= Barry Van Gerbig =

American socialite and businessman

Barend "Barry" van Gerbig (born 1939) is a US millionaire socialite best known as the owner of the National Hockey League's California Seals.

==Early life==
Van Gerbig was born in New York City as the son of attorney Howell Van Gerbig and his wife Dorothy Fell Van Gerbig. He attended Princeton University, graduating in 1961. At Princeton, he played for the school's ice hockey squad as a goaltender. After graduation, he briefly played minor league hockey for the Charlotte Checkers and Des Moines Oak Leafs. Afterward, he worked on Wall Street, owning stock in Union Carbide and Standard Oil of New Jersey.

==Involvement in the NHL==
Van Gerbig was a friend of a number of NHL owners, including Bruce Norris of the Detroit Red Wings, Weston Adams of the Boston Bruins (and his attorney, Charles Mulcahy), and William Jennings of the New York Rangers. Mulcahy had suggested van Gerbig buy into the Bruins' Western Hockey League affiliate, the San Francisco Seals as a way of getting in on a planned expansion of the NHL in 1967.

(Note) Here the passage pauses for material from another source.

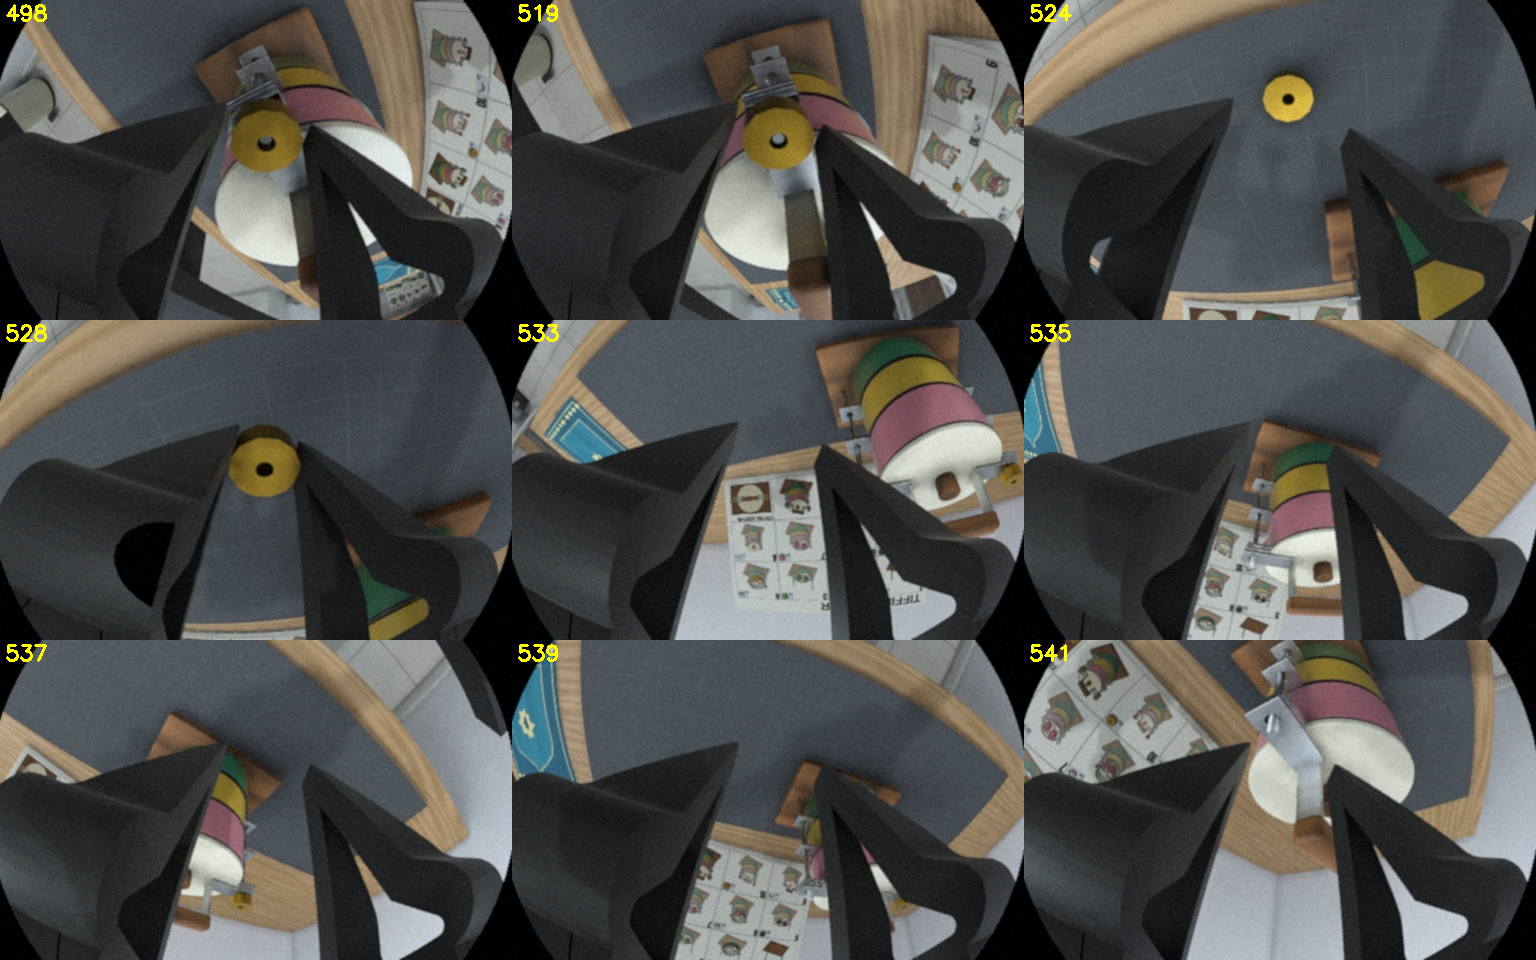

Van Gerbig assembled a group of what would eventually be 52 investors, including singer Bing Crosby (his godfather), San Francisco 49ers quarterback John Brodie, Ice Follies owner Virgil Sherrill and Nelson Doubleday, Jr. After owning the WHL Seals (relocated to Oakland due to arena issues) in 1966–67, the Seals entered the NHL. Due to poor attendance van Gerbig attempted to sell the team three times, including to Labatt Brewing Company, who intended to relocate the team to Vancouver, but that and a subsequent deal with Woolworth's heirs Northrup and Seymour Knox were rejected by the NHL. A third sale to Trans National Communications did go through in 1969, but when they missed a payment to van Gerbig, fell into default, with the Seals reverting to van Gerbig. In the end, van Gerbig sold the team to Charlie O. Finley in 1970.

==Personal life==
In 1961, Van Gerbig married Lois Hochschwender. The marriage ended in divorce. Van Gerbig married Victoria Susan Fairbanks, daughter of Douglas Fairbanks, Jr in 1965. They had two children, Barry and Elizabeth (born 1966 and 1968, respectively). He and Victoria divorced in 1977. He has residences on Long Island and West Palm Beach. In 2008, he married Virginia Eriksson, and became step father to 3 children, Amber, Kirsten, and Christian Eriksson.